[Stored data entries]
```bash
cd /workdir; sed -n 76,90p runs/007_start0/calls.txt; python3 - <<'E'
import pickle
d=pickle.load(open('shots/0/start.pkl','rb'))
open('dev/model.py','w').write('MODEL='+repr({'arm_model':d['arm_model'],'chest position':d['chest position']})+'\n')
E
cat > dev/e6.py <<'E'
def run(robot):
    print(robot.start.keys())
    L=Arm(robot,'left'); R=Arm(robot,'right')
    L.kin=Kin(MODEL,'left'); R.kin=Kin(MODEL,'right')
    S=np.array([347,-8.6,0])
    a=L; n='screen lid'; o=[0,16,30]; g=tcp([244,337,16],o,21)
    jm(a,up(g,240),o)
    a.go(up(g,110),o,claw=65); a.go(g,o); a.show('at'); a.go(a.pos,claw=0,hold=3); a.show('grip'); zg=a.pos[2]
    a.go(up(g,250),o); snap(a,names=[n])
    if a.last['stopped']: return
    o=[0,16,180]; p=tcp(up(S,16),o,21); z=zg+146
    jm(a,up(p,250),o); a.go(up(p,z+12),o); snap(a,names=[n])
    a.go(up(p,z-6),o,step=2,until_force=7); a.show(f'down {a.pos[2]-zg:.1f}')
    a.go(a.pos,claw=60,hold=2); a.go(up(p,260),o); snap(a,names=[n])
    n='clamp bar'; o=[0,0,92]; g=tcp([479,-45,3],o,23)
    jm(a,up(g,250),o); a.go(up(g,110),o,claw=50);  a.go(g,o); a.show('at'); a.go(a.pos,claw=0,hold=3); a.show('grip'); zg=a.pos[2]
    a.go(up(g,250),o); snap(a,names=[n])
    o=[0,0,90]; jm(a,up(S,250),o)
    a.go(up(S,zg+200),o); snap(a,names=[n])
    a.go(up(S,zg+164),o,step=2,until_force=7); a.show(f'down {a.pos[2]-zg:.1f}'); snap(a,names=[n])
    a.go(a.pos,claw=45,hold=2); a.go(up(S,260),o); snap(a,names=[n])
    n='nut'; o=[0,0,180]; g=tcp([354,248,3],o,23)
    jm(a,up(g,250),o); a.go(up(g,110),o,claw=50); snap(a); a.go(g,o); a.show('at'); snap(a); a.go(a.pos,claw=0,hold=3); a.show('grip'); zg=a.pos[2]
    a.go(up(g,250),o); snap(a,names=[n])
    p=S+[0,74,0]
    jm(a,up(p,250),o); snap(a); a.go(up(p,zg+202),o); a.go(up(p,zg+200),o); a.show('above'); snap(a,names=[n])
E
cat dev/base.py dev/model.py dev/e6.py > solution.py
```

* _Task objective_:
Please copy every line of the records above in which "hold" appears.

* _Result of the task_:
    a.go(up(g,110),o,claw=65); a.go(g,o); a.show('at'); a.go(a.pos,claw=0,hold=3); a.show('grip'); zg=a.pos[2]
    a.go(a.pos,claw=60,hold=2); a.go(up(p,260),o); snap(a,names=[n])
    jm(a,up(g,250),o); a.go(up(g,110),o,claw=50);  a.go(g,o); a.show('at'); a.go(a.pos,claw=0,hold=3); a.show('grip'); zg=a.pos[2]
    a.go(a.pos,claw=45,hold=2); a.go(up(S,260),o); snap(a,names=[n])
    jm(a,up(g,250),o); a.go(up(g,110),o,claw=50); snap(a); a.go(g,o); a.show('at'); snap(a); a.go(a.pos,claw=0,hold=3); a.show('grip'); zg=a.pos[2]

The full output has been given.